Wednesday, January 18, 2012

This Post Probably Explains Why I Don't Have a Boyfriend

The other day at lunch my Soul Twin, my Biscuit, my Brooke and I were discussing certain traits in men that I find unbearable. 

They are, oh surprise, many. 

*Please note, not all of these are direct experiences. 


Things Deb Loves presents...


The Dealbreakers Post!!

 If a man claims Catcher in the Rye is still one of his favorite books, that's a dealbreaker.

Look, I LOVED Catcher in the Rye. IN HIGH SCHOOL. But if a coming of age novel is still one of his favorite books, it means he thinks his white, suburban upbringing was sooooo hard and that he is a special, special snowflake (trademark, Katie Maloney), who no one will ever understand. It means he is, in short, STILL COMING OF AGE. 

Dude. You're 30. Get over it.

If the movie Garden State is one of his favorite movies, that's a dealbreaker.

I immediately start to distrust a man if I see he owns this movie. I get it, growing up rich and white and able to loaf around in your parents house into your late 20s, and overly medicate yourself with prescription drugs and marijuana until a tiny, boisterous, 20 something girl comes along and saves you from yourself, sounds like the hardest thing in the world. 

Oh, wait. It doesn't. Get a job.

If a man wears ratty hoodies on dates 1-5, that's a dealbreaker.

I dress up to go to dinner with my girlfriends. Now granted I actually take pride in my appearance, and I don't expect that of every man, but the fact that some men can't even be bothered to put on a collared shirt to go to dinner with a lady is ludicrous. Are we supposed to be impressed by your overtly non-nonchalant attitude as exhibited by your holey sweatshirt and crappy, worn jeans? 

Well, we're not. If I wanted to date a man who looks homeless I would date a homeless man. I've gotten proposed to by many of them already.

If a man tells you he's hopelessly in love with another woman before he tries to sleep with you, that's a dealbreaker.

The only way this is charming is if you are Barney Stinson on How I Met Your Mother. And then it's only charming because it's NPH. Are you NPH, man who did this to me? Oh, wait. YOU AREN'T. As a side note, before this happened, this same man tried to make out with me by a dumpster. 
A DUMPSTER.

Spoiler: I still slept with him. Because 2 years ago I had no self-respect.

If a man doesn't use proper grammar in or proofread emails (as evidenced by excessive typos), that's a dealbreaker.

This indicates two things: 
 1) He graduated from some learning institution without being able to compose a proper sentence, in which case I question the legitimacy of said "education."
2) He is lazy.
The reason we have email is so we can proofread messages before we send them. I don't expect everyone to proofread text messages, mostly because "damn you, autocorrect" is the best website ever, but don't send me something you haven't read over after writing. 
Also, unless you are using a non-smartphone, "u" is never an appropriate abbreviation for "you." 
Do you have a Qwerty keyboard on your iPhone?
Type it out, Ass.

If a man wears pants tight enough to wonder where his penis goes, that's a dealbreaker.

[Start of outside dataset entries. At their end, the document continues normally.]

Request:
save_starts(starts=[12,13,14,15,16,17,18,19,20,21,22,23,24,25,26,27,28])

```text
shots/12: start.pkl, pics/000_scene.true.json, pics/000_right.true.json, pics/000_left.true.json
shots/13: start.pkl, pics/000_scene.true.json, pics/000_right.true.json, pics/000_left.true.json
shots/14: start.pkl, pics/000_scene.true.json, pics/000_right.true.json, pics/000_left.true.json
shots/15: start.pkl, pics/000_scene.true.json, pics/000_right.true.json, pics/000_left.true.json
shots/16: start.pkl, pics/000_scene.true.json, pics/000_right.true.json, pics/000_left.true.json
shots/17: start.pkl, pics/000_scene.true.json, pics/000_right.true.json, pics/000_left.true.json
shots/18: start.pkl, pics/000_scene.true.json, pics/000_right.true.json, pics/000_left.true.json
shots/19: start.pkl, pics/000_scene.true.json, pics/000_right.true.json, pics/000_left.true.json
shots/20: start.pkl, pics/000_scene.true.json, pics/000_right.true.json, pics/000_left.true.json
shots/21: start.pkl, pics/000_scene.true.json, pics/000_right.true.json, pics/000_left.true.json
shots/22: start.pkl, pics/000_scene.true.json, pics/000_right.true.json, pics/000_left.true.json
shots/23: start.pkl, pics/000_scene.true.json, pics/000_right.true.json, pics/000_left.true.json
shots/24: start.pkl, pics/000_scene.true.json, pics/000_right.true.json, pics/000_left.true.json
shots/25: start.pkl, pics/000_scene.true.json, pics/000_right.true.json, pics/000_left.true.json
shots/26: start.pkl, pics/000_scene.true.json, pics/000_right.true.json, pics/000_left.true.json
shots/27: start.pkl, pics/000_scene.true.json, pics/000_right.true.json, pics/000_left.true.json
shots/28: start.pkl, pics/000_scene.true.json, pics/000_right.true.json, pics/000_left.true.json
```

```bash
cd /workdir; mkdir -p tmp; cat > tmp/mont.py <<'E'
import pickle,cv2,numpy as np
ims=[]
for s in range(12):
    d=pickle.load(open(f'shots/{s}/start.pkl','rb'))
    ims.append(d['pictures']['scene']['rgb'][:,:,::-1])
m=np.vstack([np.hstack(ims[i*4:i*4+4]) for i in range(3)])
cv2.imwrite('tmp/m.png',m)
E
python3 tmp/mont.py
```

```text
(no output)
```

If his pants are that tight, his penis can't be that big. Act accordingly.

Thursday, January 12, 2012

I'm a generally happy person. Except when I'm not.

So it's two weeks into the new year and a month since my last post (as my Hetero reminded me on facebook yesterday). To be honest, I have started probably 4 different posts that I might, at some point, finish and publish. One was about making the old new: a rant about the futility of change and our society's effed up views about our potential to "be better." I wrote almost the entire thing until it spiraled into indignant lecturing, and I scrapped it, for now at least. There were countless other posts about how much I love Zumba, about my dad being old, about the joy of having 9 best friends. But nothing I could ever finish. Well that and I spend every moment at my job trying so hard to do my work. Even when I am not actually doing it I am wishing I could make myself do it, and a blog post, for me anyways, takes a while. 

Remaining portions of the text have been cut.